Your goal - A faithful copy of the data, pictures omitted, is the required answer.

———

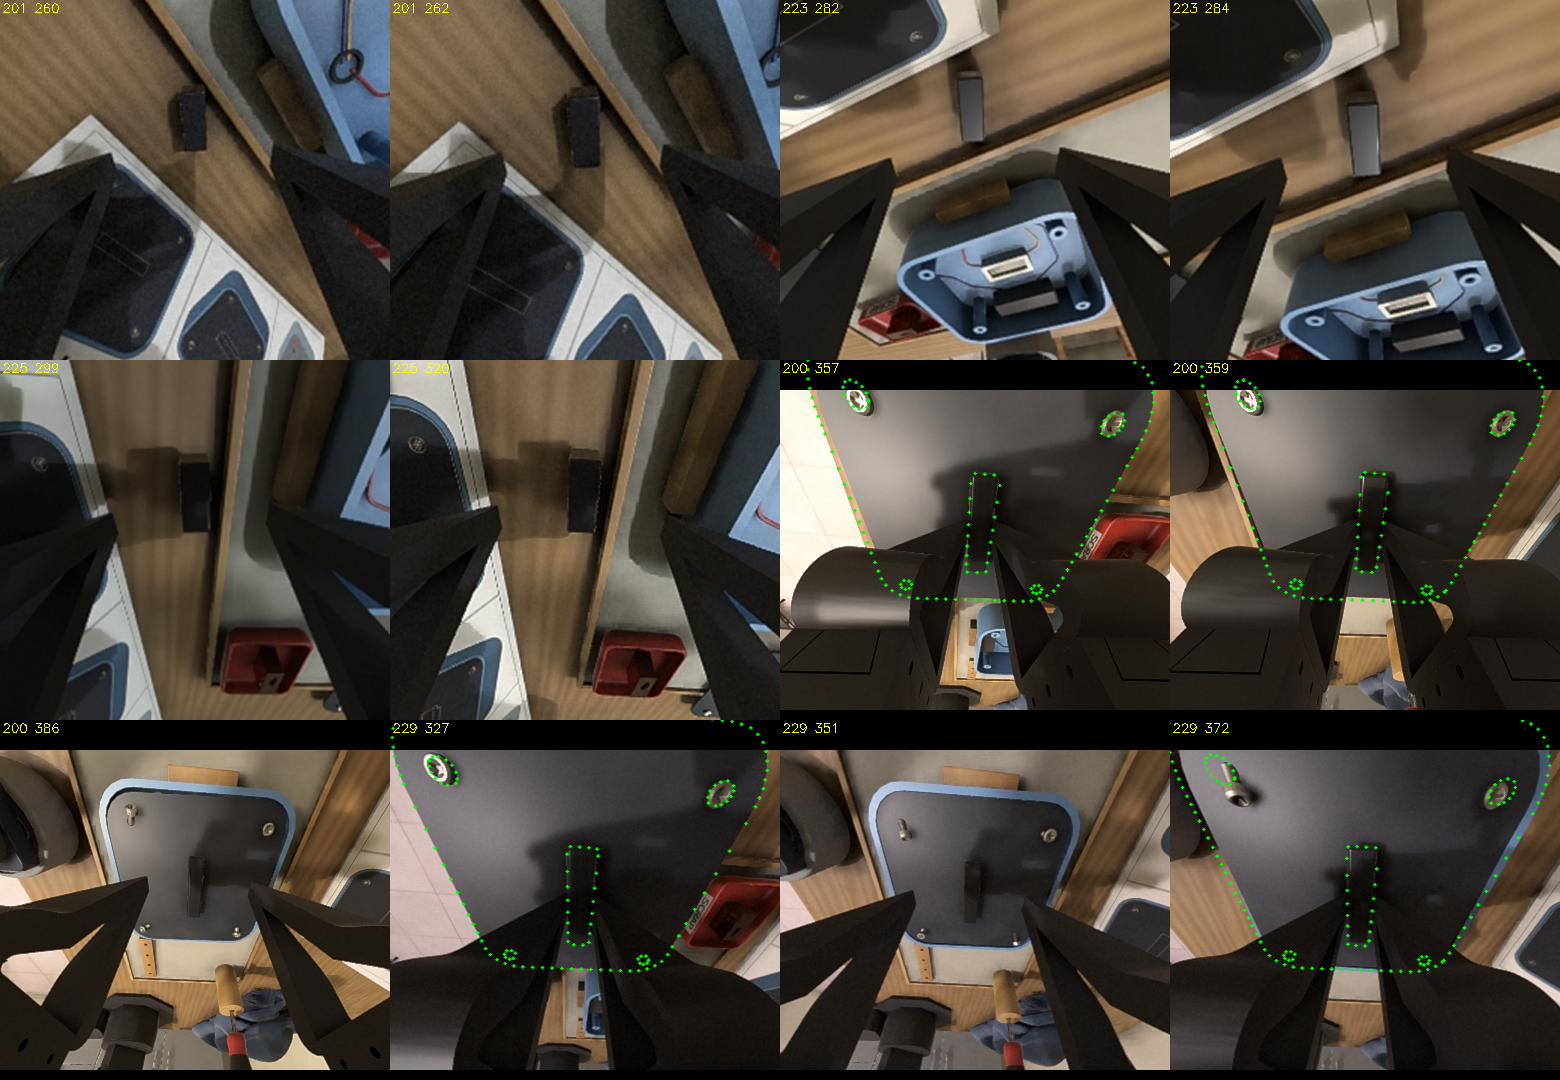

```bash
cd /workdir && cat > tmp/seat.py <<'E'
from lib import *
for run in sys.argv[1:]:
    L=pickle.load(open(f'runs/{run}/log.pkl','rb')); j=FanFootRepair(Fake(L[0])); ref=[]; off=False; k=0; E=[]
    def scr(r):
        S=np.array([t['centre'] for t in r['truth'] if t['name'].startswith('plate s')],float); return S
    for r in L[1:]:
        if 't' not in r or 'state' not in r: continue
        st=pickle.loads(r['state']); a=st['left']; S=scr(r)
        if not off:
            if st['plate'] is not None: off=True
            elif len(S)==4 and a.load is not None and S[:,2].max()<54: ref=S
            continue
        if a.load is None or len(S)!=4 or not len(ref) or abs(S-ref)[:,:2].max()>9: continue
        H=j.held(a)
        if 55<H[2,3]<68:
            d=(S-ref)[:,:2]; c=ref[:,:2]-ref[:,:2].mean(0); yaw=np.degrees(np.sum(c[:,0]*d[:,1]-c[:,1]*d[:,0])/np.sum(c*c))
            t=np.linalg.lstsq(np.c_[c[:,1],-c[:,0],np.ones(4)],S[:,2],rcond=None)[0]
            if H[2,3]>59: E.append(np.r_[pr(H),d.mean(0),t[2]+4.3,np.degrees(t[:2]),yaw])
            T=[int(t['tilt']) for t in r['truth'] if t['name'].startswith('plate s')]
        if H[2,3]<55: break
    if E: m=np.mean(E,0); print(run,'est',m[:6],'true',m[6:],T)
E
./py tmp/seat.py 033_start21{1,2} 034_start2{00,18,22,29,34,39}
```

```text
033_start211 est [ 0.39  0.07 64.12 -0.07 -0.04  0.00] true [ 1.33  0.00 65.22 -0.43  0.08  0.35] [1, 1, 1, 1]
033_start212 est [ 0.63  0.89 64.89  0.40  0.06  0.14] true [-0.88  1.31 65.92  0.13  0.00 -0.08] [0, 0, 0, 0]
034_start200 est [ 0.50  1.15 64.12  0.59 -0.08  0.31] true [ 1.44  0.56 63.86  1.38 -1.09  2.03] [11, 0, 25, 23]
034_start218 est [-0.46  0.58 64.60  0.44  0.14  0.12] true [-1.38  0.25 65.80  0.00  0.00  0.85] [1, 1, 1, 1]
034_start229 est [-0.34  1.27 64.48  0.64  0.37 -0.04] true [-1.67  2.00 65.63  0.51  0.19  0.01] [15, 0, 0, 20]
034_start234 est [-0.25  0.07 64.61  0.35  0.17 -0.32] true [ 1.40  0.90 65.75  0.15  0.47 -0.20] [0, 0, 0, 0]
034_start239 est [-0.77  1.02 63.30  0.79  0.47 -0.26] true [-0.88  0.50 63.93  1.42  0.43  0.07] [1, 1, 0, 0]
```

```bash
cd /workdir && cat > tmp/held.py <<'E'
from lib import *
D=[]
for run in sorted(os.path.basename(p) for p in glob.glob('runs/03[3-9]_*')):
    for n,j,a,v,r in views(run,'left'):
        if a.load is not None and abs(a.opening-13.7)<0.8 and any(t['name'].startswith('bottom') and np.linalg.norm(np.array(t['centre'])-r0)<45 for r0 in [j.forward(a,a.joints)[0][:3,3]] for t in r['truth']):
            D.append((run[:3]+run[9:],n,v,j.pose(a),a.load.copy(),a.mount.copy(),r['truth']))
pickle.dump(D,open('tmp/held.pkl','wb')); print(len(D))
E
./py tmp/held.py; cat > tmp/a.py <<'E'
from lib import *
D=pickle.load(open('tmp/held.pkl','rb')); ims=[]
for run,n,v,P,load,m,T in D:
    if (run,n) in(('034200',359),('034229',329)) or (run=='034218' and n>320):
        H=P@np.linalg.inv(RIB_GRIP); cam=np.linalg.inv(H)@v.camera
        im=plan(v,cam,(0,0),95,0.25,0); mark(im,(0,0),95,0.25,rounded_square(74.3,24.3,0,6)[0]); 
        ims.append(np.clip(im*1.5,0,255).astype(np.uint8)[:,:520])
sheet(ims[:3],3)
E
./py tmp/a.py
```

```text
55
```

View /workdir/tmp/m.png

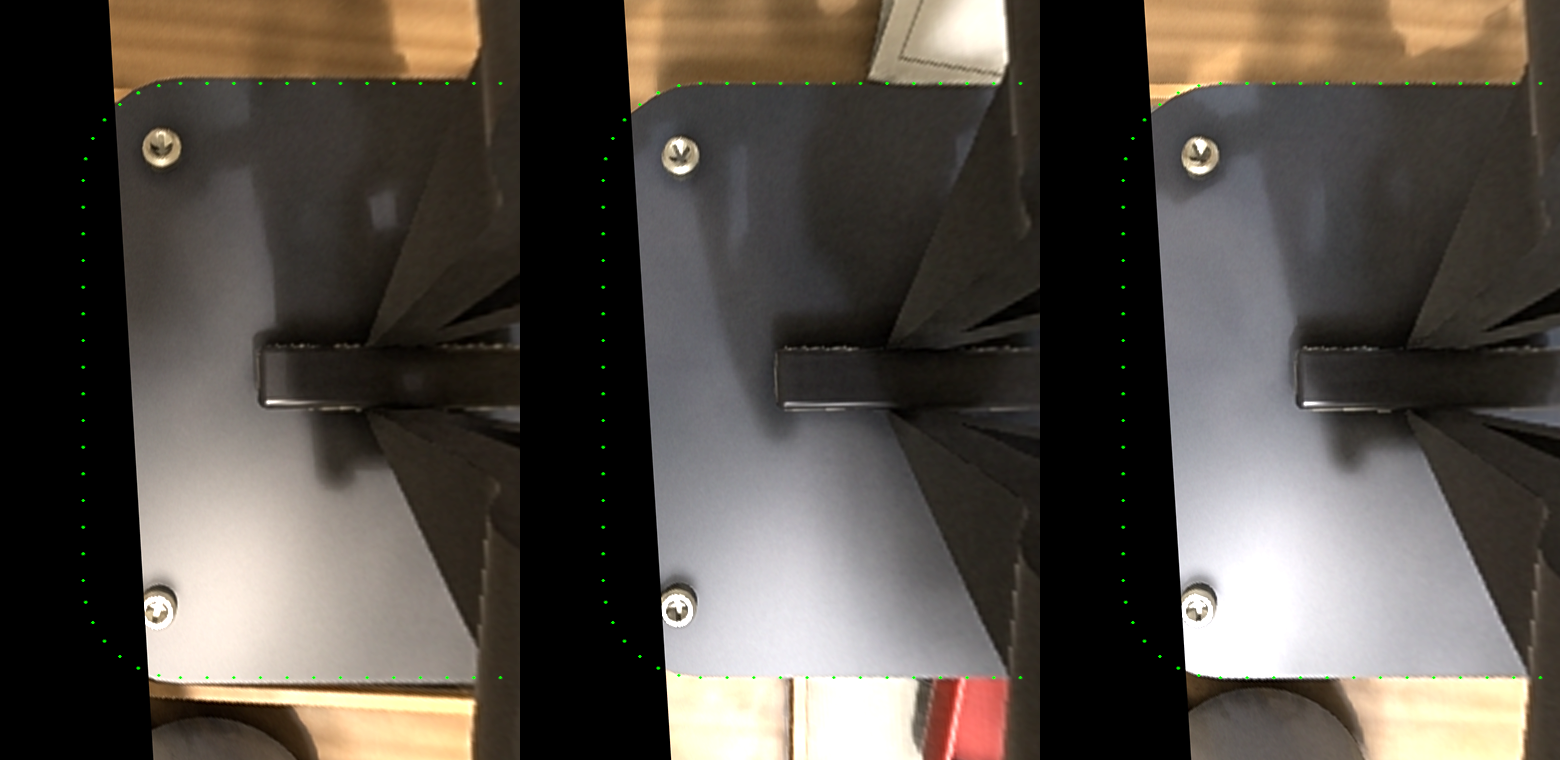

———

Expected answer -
```bash
cd /workdir && cat > tmp/seat.py <<'E'
from lib import *
for run in sys.argv[1:]:
    L=pickle.load(open(f'runs/{run}/log.pkl','rb')); j=FanFootRepair(Fake(L[0])); ref=[]; off=False; k=0; E=[]
    def scr(r):
        S=np.array([t['centre'] for t in r['truth'] if t['name'].startswith('plate s')],float); return S
    for r in L[1:]:
        if 't' not in r or 'state' not in r: continue
        st=pickle.loads(r['state']); a=st['left']; S=scr(r)
        if not off:
            if st['plate'] is not None: off=True
            elif len(S)==4 and a.load is not None and S[:,2].max()<54: ref=S
            continue
        if a.load is None or len(S)!=4 or not len(ref) or abs(S-ref)[:,:2].max()>9: continue
        H=j.held(a)
        if 55<H[2,3]<68:
            d=(S-ref)[:,:2]; c=ref[:,:2]-ref[:,:2].mean(0); yaw=np.degrees(np.sum(c[:,0]*d[:,1]-c[:,1]*d[:,0])/np.sum(c*c))
            t=np.linalg.lstsq(np.c_[c[:,1],-c[:,0],np.ones(4)],S[:,2],rcond=None)[0]
            if H[2,3]>59: E.append(np.r_[pr(H),d.mean(0),t[2]+4.3,np.degrees(t[:2]),yaw])
            T=[int(t['tilt']) for t in r['truth'] if t['name'].startswith('plate s')]
        if H[2,3]<55: break
    if E: m=np.mean(E,0); print(run,'est',m[:6],'true',m[6:],T)
E
./py tmp/seat.py 033_start21{1,2} 034_start2{00,18,22,29,34,39}
```

```text
033_start211 est [ 0.39  0.07 64.12 -0.07 -0.04  0.00] true [ 1.33  0.00 65.22 -0.43  0.08  0.35] [1, 1, 1, 1]
033_start212 est [ 0.63  0.89 64.89  0.40  0.06  0.14] true [-0.88  1.31 65.92  0.13  0.00 -0.08] [0, 0, 0, 0]
034_start200 est [ 0.50  1.15 64.12  0.59 -0.08  0.31] true [ 1.44  0.56 63.86  1.38 -1.09  2.03] [11, 0, 25, 23]
034_start218 est [-0.46  0.58 64.60  0.44  0.14  0.12] true [-1.38  0.25 65.80  0.00  0.00  0.85] [1, 1, 1, 1]
034_start229 est [-0.34  1.27 64.48  0.64  0.37 -0.04] true [-1.67  2.00 65.63  0.51  0.19  0.01] [15, 0, 0, 20]
034_start234 est [-0.25  0.07 64.61  0.35  0.17 -0.32] true [ 1.40  0.90 65.75  0.15  0.47 -0.20] [0, 0, 0, 0]
034_start239 est [-0.77  1.02 63.30  0.79  0.47 -0.26] true [-0.88  0.50 63.93  1.42  0.43  0.07] [1, 1, 0, 0]
```

```bash
cd /workdir && cat > tmp/held.py <<'E'
from lib import *
D=[]
for run in sorted(os.path.basename(p) for p in glob.glob('runs/03[3-9]_*')):
    for n,j,a,v,r in views(run,'left'):
        if a.load is not None and abs(a.opening-13.7)<0.8 and any(t['name'].startswith('bottom') and np.linalg.norm(np.array(t['centre'])-r0)<45 for r0 in [j.forward(a,a.joints)[0][:3,3]] for t in r['truth']):
            D.append((run[:3]+run[9:],n,v,j.pose(a),a.load.copy(),a.mount.copy(),r['truth']))
pickle.dump(D,open('tmp/held.pkl','wb')); print(len(D))
E
./py tmp/held.py; cat > tmp/a.py <<'E'
from lib import *
D=pickle.load(open('tmp/held.pkl','rb')); ims=[]
for run,n,v,P,load,m,T in D:
    if (run,n) in(('034200',359),('034229',329)) or (run=='034218' and n>320):
        H=P@np.linalg.inv(RIB_GRIP); cam=np.linalg.inv(H)@v.camera
        im=plan(v,cam,(0,0),95,0.25,0); mark(im,(0,0),95,0.25,rounded_square(74.3,24.3,0,6)[0]); 
        ims.append(np.clip(im*1.5,0,255).astype(np.uint8)[:,:520])
sheet(ims[:3],3)
E
./py tmp/a.py
```

```text
55
```

View /workdir/tmp/m.png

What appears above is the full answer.